On Friday, the Information and Broadcasting Ministry set up a five-member committee to assess the functioning of the Pune-based National Film Archive of India (NFAI), following a series of reports in The Indian Express that had revealed missing film reels, poor conditions for storage of film materials, and negligence that put valuable film heritage at risk. Set up in the 1960s to preserve India’s cinematic heritage and promote film-related research, the NFAI has, for the last couple of years, been implementing the National Film Heritage Mission (NFHM), an ambitious programme to restore, digitise and store all Indian films and film-related material for future generations. Atikh Rashid explains why this mission was needed, its objectives, and the progress that has been made so far.
Barely six months after the very first show of motion picture was held by Louis and Auguste Lumière in December 1895 in Paris, the moving images arrived in India.
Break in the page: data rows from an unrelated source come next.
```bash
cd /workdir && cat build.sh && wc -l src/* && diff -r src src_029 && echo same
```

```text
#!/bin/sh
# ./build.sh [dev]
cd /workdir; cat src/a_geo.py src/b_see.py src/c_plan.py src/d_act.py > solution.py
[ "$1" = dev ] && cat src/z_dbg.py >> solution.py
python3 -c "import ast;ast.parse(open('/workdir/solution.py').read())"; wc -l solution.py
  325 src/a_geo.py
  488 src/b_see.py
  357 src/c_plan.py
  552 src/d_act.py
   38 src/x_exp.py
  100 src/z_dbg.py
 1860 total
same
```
In July 1896, a show dubbed “marvel of the century” was held at the Watson’s Hotel in Mumbai. Since the early times (feature films happened much later), the movies have documented India and the lives of its people. The audio-visual medium of cinema has a unique ability to document what it sees with immediacy and accuracy. which is unique to the craft of cinema. Over generations, cinema – fiction or non-fiction – has documented in direct or indirect manner the way Preservation of these moving images, hence, is preservation of historic documents.
The Mission
In February 1964, I&B Ministry established the National Film Archive of India in Pune with an aim to trace, acquire and preserve, for posterity, the heritage of national cinema and a representative collection of world cinema. By the turn of the century, the NFAI had collected as many as 1,32000 film reels or around 22,500 films.
However, there was a lack of adequate funding as well as want of sufficient facilities to preserve the films in an ideal manner. With NFHM, which was proposed in 2009, sanctioned in 2014 and finally launched in 2016, the government planned to take stock of the health of the surviving films, initiate conservation and repair of the damaged films, and fast track the digitisation and restoration of important selected films so that they could be made available to the public for viewing.
The Backlog
Between 1913 and 1931, an estimated 1,300 silent feature films were made in India, of which only seven full-length films and partial footage of 23 films could be found and procured by NFAI. A lot of this content was lost at the hands of producers who saw no point in preserving a film after it had finished its commercial role and sometimes even preferring to sell the reels to people who melted it to extract silver.
The Challenge
Film negatives and prints are perishable items as they have a tendency to destroy themselves. Nitrate prints — very few of them are left with NFAI after a fire incident in 2003 — are highly inflammable while acetate base films decompose if not kept in controlled conditions of temperature and humidity. Preserving films in a tropical country like India is much more challenging as maintaining the requisite temperature (10 to 12 degrees Celsius for colour films, and 2 degrees Celsius for B&W) and humidity levels (30 to 45 percent RH) inside the vaults is a very costly and cumbersome affair.
The Tasks
NFHM will work in phases to meet its objectives, which include preventive conservation of 1.32 lakh film reels, undertaking film condition assessment of the reels, digitisation of carefully prioritised 1,345 feature films and 2,768 short films as well as restoration of 1,145 feature and 1,108 short films. Among other objectives of NFHM is construction of more and better vaults as well as upgradation of existing vaults.
The first phase of the mission, for which contract has been granted to the Chennai-based Prasad Labs, is the film assessment project under which health of all the film reels held by NFAI will be checked on various parameters. Results of this will decide the future course of action. Since NFAI has very limited staff — about 25 people including those on deputation — it hired a private firm as the project management unit for NFHM.
The Progress
Prasad Labs started work in January 2017 and was supposed to finish by November 2017. As per information provided by NFAI, the project is far from over as the Archive is suffering from a shortage of material needed for assessment and repair processes.
Apart from this, I&B Ministry’s displeasure over the way funds are being spent and works being prioritised has also caused it to set up a review committee, which will conduct a financial and physical review of the project. Until the committee submits it report, the contract of award for future works can’t be carried out.